The distinction matters for licensing, streaming royalties, and legal enforcement. Artists who are uncertain where their creative process falls on this spectrum should consult a music IP attorney before releasing AI-assisted work commercially.

Borchetta's Moment in Context

Borchetta's exit from Hybe America, announced in February 2026, and the relaunch of Big Machine Records positions him at the center of a rapidly shifting industry. He is building a label operation at precisely the moment when the rules governing that operation — at least as they pertain to AI — are most in flux.

His message to graduates was not wrong. Artists who understand AI as a creative tool, rather than an adversary, will likely have advantages over those who don't. But understanding a tool and understanding your legal exposure to that tool are different things.

The students who booed Borchetta were not booing technology.
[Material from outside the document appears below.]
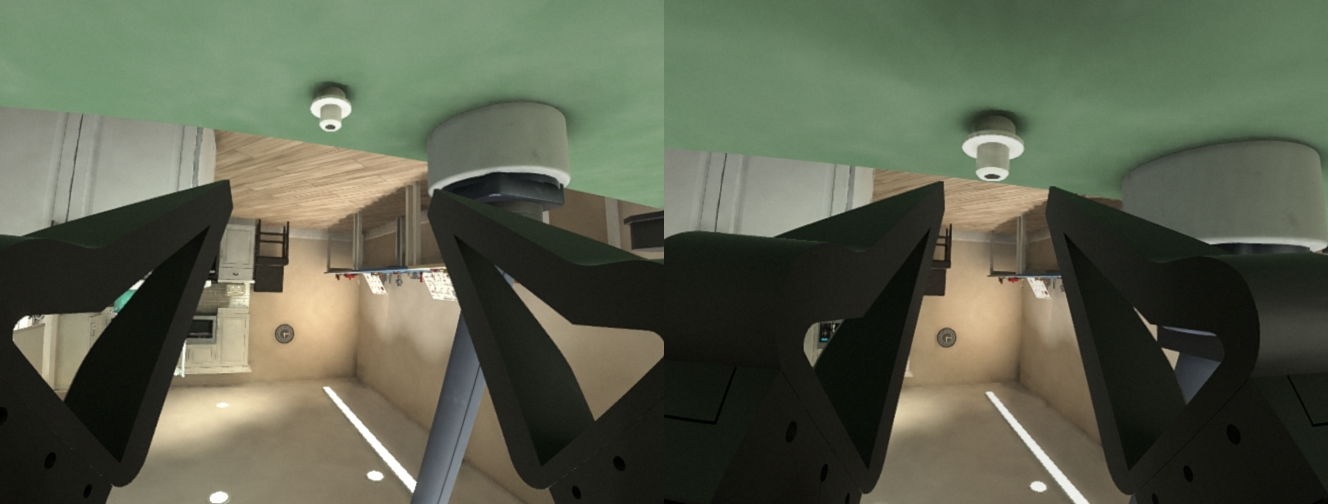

They were signaling, with some precision, that they have watched an industry repeatedly absorb new technologies while the financial benefits flowed upward and the legal protections for creators lagged behind. That pattern — visible in the shift from physical sales to digital downloads to streaming — is now repeating with AI.

For emerging artists and songwriters navigating this moment, the most durable protection is not resistance to AI but access to music lawyers who understand the evolving landscape. Contracts signed today will govern creative rights for years. Getting those agreements right — before the first track is released, before the first sync license is signed — is the clearest path to protecting what the art generates.

The question Borchetta posed to graduates deserves a more specific answer than he offered: invest in the skill and art of creation, yes — and invest equally in understanding who owns it. For rising artists navigating recording contracts in this environment, understanding the fundamentals of artist rights before signing is the clearest way to avoid the disputes that have defined so many careers — including some that Big Machine helped launch. That is a conversation best had with a music attorney before it becomes a dispute handled in court.

This article is for informational purposes only and does not constitute legal advice. Consult a licensed intellectual property attorney for guidance specific to your situation.